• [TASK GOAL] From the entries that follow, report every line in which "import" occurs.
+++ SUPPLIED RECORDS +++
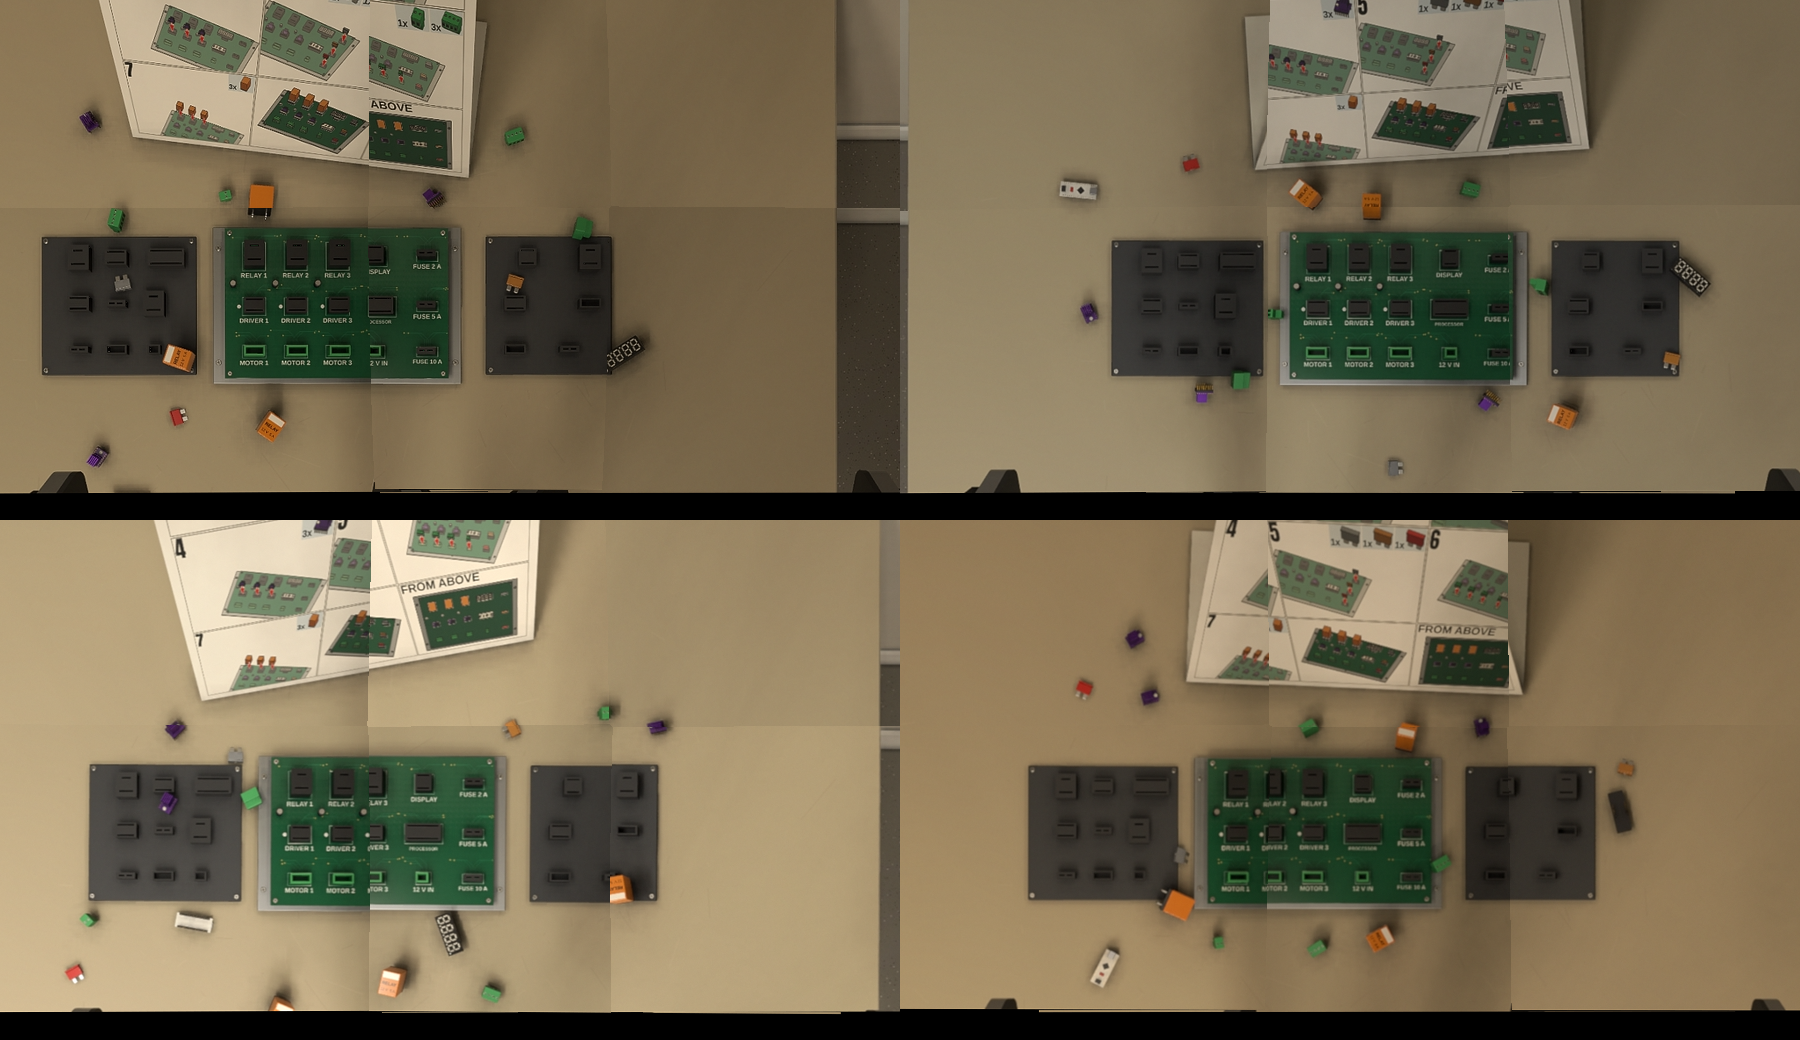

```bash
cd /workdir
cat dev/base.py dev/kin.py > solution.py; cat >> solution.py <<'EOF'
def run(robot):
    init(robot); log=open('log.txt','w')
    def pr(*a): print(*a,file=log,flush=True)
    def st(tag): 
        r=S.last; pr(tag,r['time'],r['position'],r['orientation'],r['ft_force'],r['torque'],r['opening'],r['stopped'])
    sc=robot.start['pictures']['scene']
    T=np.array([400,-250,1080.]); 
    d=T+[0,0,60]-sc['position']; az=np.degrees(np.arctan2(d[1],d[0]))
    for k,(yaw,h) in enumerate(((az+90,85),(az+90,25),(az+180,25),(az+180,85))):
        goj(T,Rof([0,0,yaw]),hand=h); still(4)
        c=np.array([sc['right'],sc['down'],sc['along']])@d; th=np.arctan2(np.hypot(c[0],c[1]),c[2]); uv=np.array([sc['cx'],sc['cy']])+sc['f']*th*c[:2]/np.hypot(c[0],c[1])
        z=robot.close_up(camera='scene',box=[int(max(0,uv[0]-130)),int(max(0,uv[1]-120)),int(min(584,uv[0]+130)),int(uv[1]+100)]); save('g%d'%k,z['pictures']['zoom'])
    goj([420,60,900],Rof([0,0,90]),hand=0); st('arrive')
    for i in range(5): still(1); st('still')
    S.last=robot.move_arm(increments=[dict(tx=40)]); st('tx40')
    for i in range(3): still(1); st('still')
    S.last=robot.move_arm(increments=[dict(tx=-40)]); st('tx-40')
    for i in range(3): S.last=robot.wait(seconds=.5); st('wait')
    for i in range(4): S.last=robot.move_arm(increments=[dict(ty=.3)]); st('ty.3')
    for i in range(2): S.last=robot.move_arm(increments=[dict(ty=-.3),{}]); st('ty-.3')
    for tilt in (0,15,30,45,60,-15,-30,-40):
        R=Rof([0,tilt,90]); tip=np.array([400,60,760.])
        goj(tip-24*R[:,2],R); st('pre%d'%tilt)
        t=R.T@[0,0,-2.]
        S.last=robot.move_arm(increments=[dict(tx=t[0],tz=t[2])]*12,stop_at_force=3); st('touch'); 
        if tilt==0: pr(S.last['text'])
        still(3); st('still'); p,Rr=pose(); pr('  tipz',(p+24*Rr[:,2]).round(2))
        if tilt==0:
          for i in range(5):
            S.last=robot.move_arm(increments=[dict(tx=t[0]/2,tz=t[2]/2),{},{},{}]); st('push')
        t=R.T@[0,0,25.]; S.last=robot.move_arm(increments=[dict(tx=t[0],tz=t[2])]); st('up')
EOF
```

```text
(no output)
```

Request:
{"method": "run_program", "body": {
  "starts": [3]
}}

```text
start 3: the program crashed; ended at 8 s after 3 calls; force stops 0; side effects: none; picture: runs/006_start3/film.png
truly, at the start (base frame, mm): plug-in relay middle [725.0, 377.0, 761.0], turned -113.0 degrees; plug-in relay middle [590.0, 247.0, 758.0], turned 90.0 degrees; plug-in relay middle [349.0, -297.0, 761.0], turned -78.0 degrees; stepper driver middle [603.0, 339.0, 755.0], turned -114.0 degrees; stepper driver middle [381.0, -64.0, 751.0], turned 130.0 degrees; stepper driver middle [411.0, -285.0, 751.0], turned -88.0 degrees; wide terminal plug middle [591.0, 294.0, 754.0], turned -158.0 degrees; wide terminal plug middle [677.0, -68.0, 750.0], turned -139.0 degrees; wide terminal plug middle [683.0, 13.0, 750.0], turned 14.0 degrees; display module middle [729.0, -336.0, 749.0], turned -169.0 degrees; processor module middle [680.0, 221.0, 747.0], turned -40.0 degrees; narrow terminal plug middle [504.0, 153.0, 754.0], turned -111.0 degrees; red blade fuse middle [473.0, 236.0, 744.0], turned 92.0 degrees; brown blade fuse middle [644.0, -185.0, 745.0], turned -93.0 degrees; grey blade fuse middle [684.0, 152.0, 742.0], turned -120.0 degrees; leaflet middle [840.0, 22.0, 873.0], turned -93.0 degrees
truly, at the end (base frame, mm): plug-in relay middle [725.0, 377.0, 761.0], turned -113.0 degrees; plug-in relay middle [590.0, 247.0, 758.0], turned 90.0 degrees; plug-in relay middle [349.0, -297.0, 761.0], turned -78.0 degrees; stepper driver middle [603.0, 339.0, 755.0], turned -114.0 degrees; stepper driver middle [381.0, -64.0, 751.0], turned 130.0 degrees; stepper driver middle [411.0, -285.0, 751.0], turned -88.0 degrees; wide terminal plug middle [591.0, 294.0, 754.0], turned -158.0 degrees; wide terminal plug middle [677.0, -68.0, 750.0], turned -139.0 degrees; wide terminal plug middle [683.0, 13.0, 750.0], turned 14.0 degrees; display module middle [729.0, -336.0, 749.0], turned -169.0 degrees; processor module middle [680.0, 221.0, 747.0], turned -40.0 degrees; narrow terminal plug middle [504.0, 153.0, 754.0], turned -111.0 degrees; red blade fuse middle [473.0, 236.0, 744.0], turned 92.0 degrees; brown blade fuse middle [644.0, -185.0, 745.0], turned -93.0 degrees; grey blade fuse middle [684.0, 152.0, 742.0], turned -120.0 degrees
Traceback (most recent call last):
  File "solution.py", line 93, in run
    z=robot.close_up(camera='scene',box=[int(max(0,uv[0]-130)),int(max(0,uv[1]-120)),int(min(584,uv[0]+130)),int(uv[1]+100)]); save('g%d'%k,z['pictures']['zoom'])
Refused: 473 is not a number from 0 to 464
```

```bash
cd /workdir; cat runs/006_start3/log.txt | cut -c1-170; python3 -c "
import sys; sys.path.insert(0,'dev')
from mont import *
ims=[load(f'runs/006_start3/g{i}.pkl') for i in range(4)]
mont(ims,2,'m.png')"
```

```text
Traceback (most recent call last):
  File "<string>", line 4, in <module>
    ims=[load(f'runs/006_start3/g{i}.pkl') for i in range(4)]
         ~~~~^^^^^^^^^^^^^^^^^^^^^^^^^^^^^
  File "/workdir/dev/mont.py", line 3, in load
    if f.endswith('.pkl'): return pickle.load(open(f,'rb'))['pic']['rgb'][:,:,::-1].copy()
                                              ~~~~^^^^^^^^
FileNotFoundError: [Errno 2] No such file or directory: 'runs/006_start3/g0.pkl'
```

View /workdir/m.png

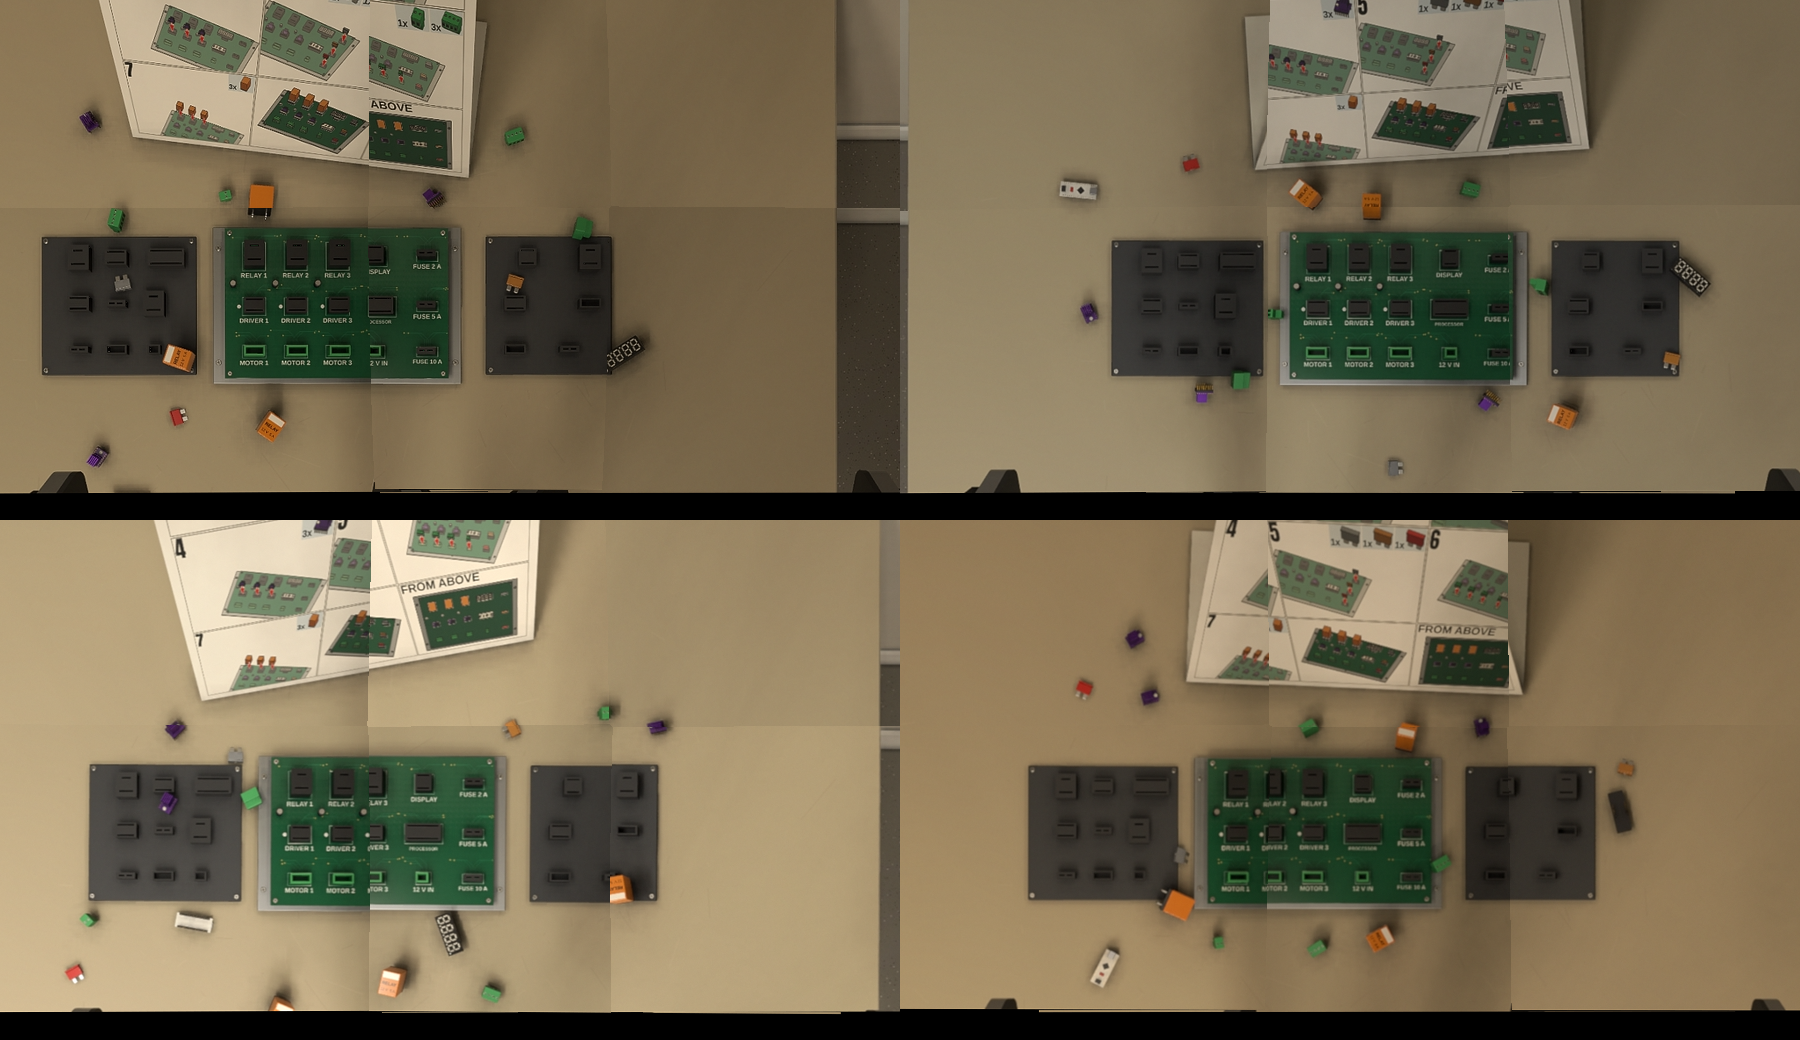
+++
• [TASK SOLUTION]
import sys; sys.path.insert(0,'dev')
from mont import *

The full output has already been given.